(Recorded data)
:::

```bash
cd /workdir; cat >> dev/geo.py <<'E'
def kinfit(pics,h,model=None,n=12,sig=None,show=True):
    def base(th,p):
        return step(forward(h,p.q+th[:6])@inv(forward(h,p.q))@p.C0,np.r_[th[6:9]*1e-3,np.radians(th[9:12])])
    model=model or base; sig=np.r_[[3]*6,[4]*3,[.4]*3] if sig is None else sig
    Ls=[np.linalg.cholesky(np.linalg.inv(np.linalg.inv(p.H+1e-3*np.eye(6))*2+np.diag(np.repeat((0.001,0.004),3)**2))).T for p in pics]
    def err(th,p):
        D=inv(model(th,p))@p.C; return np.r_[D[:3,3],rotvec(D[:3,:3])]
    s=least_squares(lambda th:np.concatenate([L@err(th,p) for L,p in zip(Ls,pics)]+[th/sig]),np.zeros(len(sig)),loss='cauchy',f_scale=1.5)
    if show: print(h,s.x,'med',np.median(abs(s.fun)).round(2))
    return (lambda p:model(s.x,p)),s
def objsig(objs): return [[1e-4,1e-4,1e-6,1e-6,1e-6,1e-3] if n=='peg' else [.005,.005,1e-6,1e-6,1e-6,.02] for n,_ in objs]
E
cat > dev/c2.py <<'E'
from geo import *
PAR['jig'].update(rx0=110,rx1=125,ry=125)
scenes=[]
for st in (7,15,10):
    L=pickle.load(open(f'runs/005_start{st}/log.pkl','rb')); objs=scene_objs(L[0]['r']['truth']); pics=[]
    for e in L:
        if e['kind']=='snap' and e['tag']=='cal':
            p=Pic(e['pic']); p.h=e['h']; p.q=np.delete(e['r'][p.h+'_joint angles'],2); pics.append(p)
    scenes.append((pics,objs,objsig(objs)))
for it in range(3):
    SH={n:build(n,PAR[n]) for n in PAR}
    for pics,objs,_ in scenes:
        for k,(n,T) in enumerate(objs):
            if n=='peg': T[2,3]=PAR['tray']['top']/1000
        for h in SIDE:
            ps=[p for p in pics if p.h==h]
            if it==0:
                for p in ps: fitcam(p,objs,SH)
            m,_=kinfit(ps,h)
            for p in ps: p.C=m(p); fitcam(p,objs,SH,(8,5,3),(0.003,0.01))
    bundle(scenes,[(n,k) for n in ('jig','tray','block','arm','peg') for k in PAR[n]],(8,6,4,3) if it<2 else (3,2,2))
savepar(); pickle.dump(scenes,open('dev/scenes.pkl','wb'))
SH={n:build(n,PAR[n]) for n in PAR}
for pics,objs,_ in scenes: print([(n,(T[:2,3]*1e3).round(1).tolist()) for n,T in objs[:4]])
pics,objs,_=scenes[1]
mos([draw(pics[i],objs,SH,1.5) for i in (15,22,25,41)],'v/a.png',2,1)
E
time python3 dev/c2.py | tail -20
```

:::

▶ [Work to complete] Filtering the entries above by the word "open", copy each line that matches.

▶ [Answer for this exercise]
    L=pickle.load(open(f'runs/005_start{st}/log.pkl','rb')); objs=scene_objs(L[0]['r']['truth']); pics=[]
savepar(); pickle.dump(scenes,open('dev/scenes.pkl','wb'))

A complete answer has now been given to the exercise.